Program bittiğinde çocuklar Nasreddin Hoca’nın, Karagöz ve Hacivat’ın kim olduğunu artık biliyordu. Biz de gurbetçi ailelerimizin çocukları ve gençleri için üzerimize nasıl bir sorumluluk yüklendiğimizi somut örneklerle görmüştük. Çünkü karşımızda ciddi bir kimlik sorunu vardı. Türkiye’den belli bir yaş sonrası Avrupa’ya göçen anne babalar özünden kopmamış olsa da, gurbette dünyaya gelen çocuklar ve yetişen gençler iki kültür arasında kalmış olmanın sıkıntısını yaşıyordu. Onlar evin içinde Türkçe konuşuyor, sokağa çıktıklarında Almanca ile nefes alıyorlardı. Tam bir arafta olma hali…
Geçen yıllar içerisinde Avrupa’nın pek çok ülkesine tiyatro etkinlikleri yaptık. Ailelerle bir araya geldik, vakit geçirdik ve vatan sevgisinin, hasretinin ne kadar büyük olduğuna da şahitlik ettik. İki kültür arasında kalmışlığın şifası ise Diyanet İşleri tarafından kurulan camiler ve onların gerçekleştirdiği kültürel faaliyetler… Aynı zamanda bu camilerin hocaları tam bir kültür elçisi gibi bilinçli davranıyor, yeni nesiller ile öz kültürleri arasında köprü oluyor.
Geçen haftada da hep bilimadamlarıyla esprilerimize konu olan İsviçre’deydik – gerçi şimdilerde antidemokratik tutumlarıyla dünyanın gündeminde ama orası yazımızın konusu değil. Kantonlara ayrılmış, her bölgenin kendi kuralları içerisinde yaşadığı, dış görüntüsüyle masallara konu olabilecek bitki örtüsü, aşırı zengin, epey pahalı lüks haliyle sadece gezmeye geldiyseniz sizde hoş bir etki bırakıyor. Biraz yaşamın içine dahil olup gözlem yaparak burada yaşayanlarla sohbet edince aslında Avrupa’nın göründüğü kadar “estetik” olmadığını anlıyorsunuz. O yüzden yurtdışında gurbetçi ailelerimize yönelik yapılan kültürel faaliyetlerin niteliği önemli.
Hemen her gittiğimiz Avrupa kentinde bizi karşılayan geleneksel Türk lezzetleri ve misafirperverliği İsviçre Zug’da da karşımıza çıktı. Gözlemeler açılmış, baklavalar tepsilerle dizilmiş, kendi aralarında şiveleriyle şakalaşan teyzeler akşamki program için hazırlanıyordu, fonda hafiften bir döner kokusu…

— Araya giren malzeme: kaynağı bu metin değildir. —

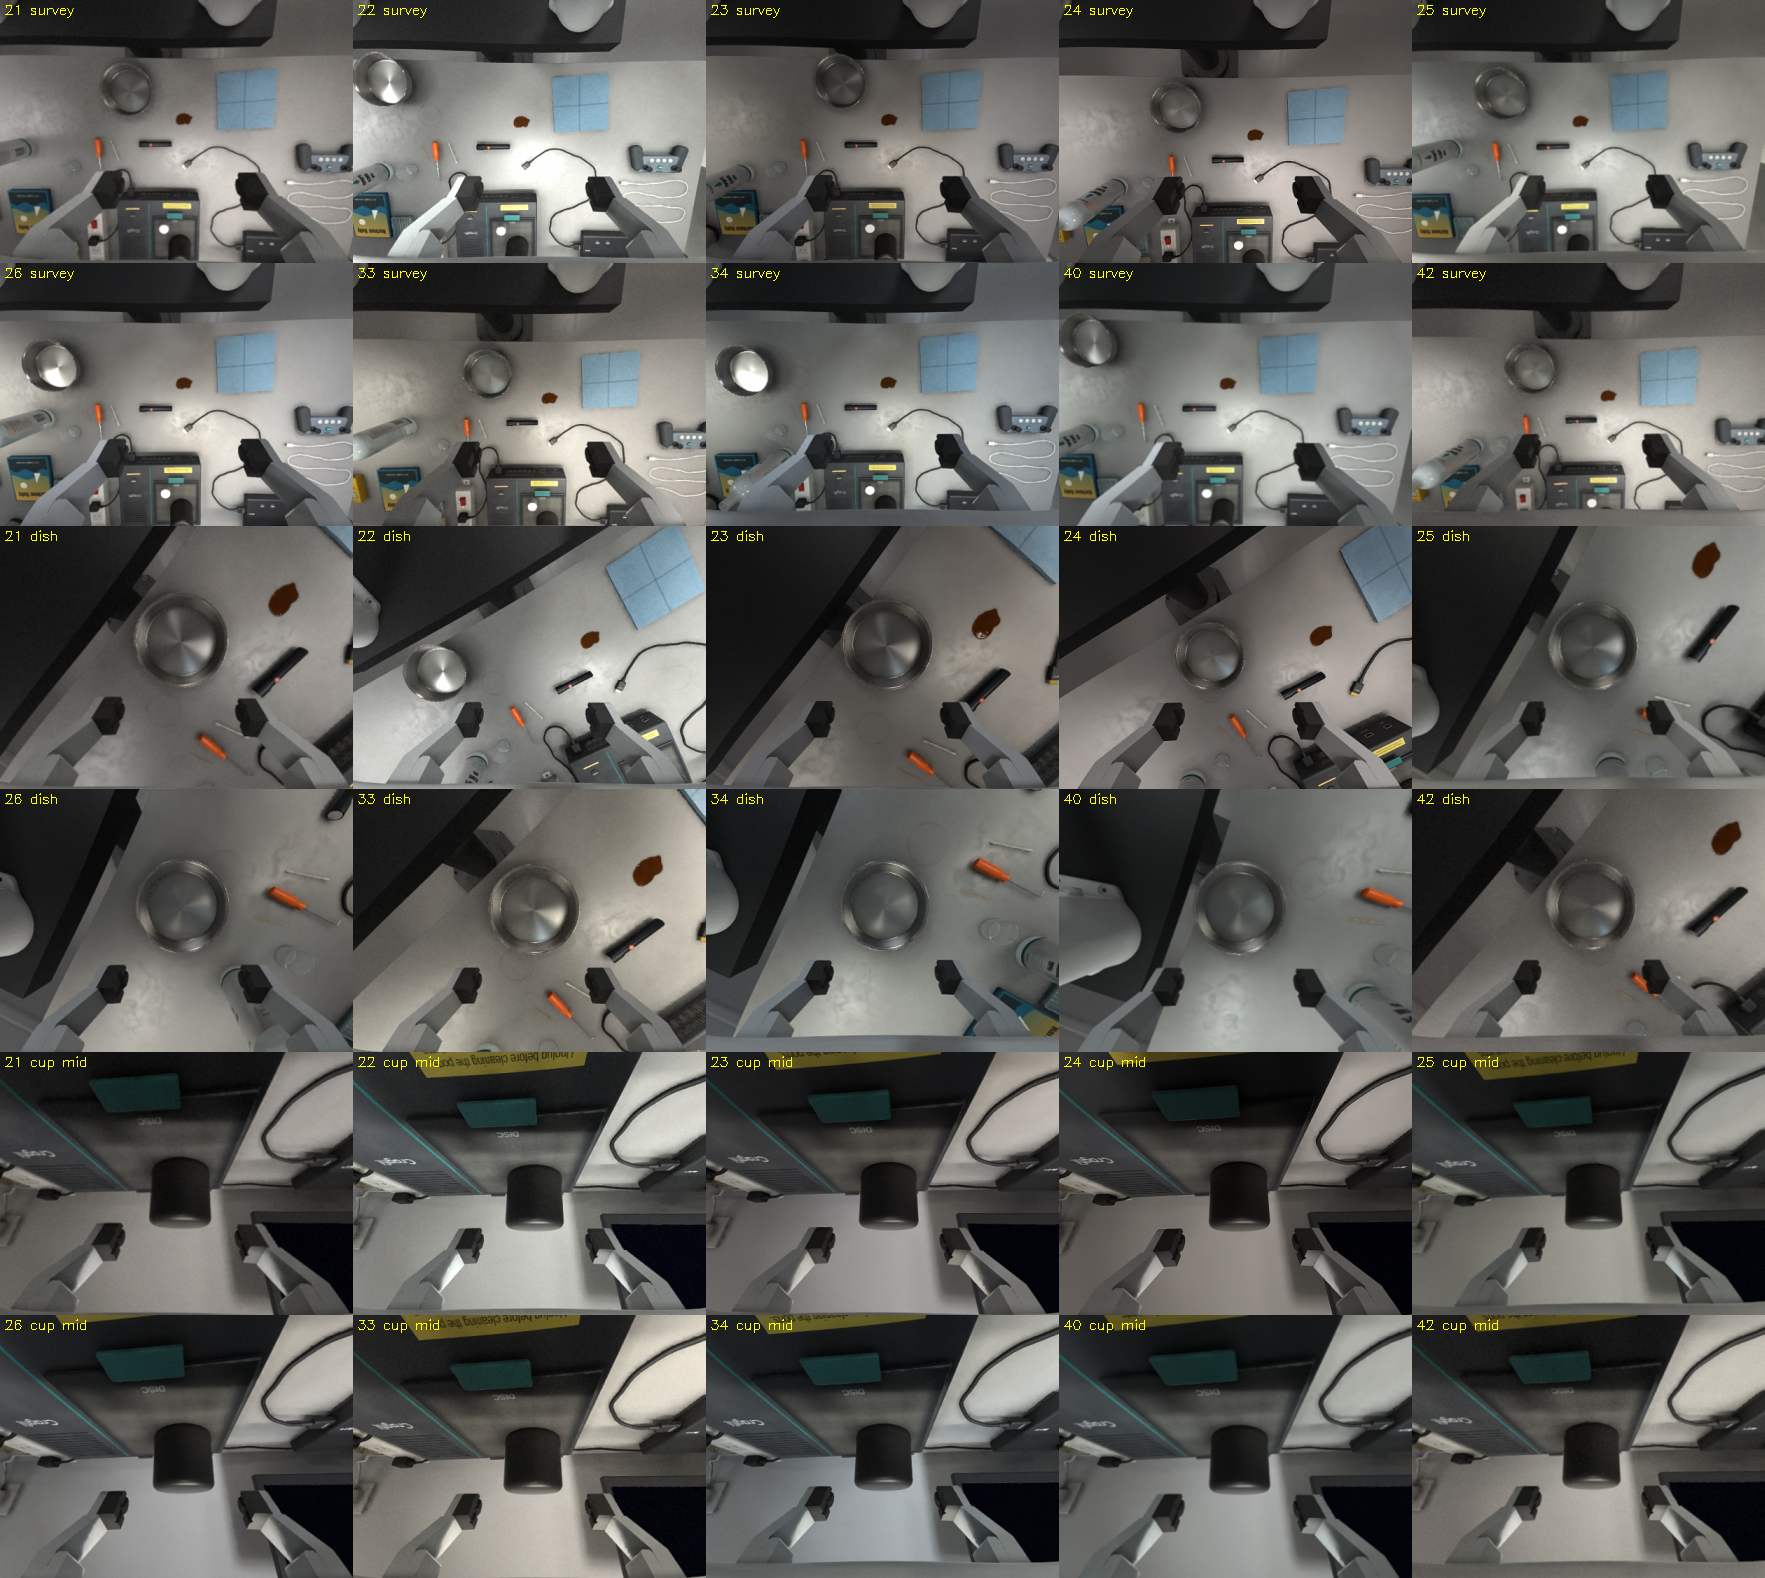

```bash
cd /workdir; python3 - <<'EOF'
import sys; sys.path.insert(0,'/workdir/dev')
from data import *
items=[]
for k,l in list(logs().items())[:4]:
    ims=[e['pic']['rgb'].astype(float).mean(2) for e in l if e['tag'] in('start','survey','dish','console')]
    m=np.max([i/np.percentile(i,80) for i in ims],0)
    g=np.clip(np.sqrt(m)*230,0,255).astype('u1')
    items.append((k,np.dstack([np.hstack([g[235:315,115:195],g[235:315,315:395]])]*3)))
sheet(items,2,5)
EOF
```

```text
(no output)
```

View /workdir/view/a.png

Biz Türkler gittiğimiz her yerde varolma konusunda aslında çok çalışkanız. Mesela İsviçre’ye geleli 18 yıl olmuş bir teyzenin halen Yozgat şivesini muhafaza ediyor olması, ya da Türkiye’de bile unutulmaya yüz tutmuş köy seyirlik oyunlarının bir Avrupa kentinde yaşatılması dikkate değer haller. Bu da bize gösteriyor ki, Avrupa’dakilerin öz kültürlerini koruma çabası Türkiye’de yaşayanlardan çok daha fazla. Bu çabaya desteklerin artması gerekiyor. Biz elimizden geleni yapmaya çalışıyoruz lakin tek başına yeterli değil.
Türkiye’deki tiyatroların, kültür sanat vakıflarının gurbetçi ailelerle ve bilhassa gençlerle daha sık ilişki içerisinde olması gerekiyor. Avrupa nezdinde yaşadığımız son hadiseler de gösteriyor ki, birlik duygusuyla dünyanın neresinde olursanız olun kendinizden olana sahip çıkmak gerekli bir özellik. Yetişen yeni nesiller içinde bu birlik duygusunu kaybetmemek önemli. Bu bağlamda da sanat birleştirici bir unsur olarak başrolü oynuyor.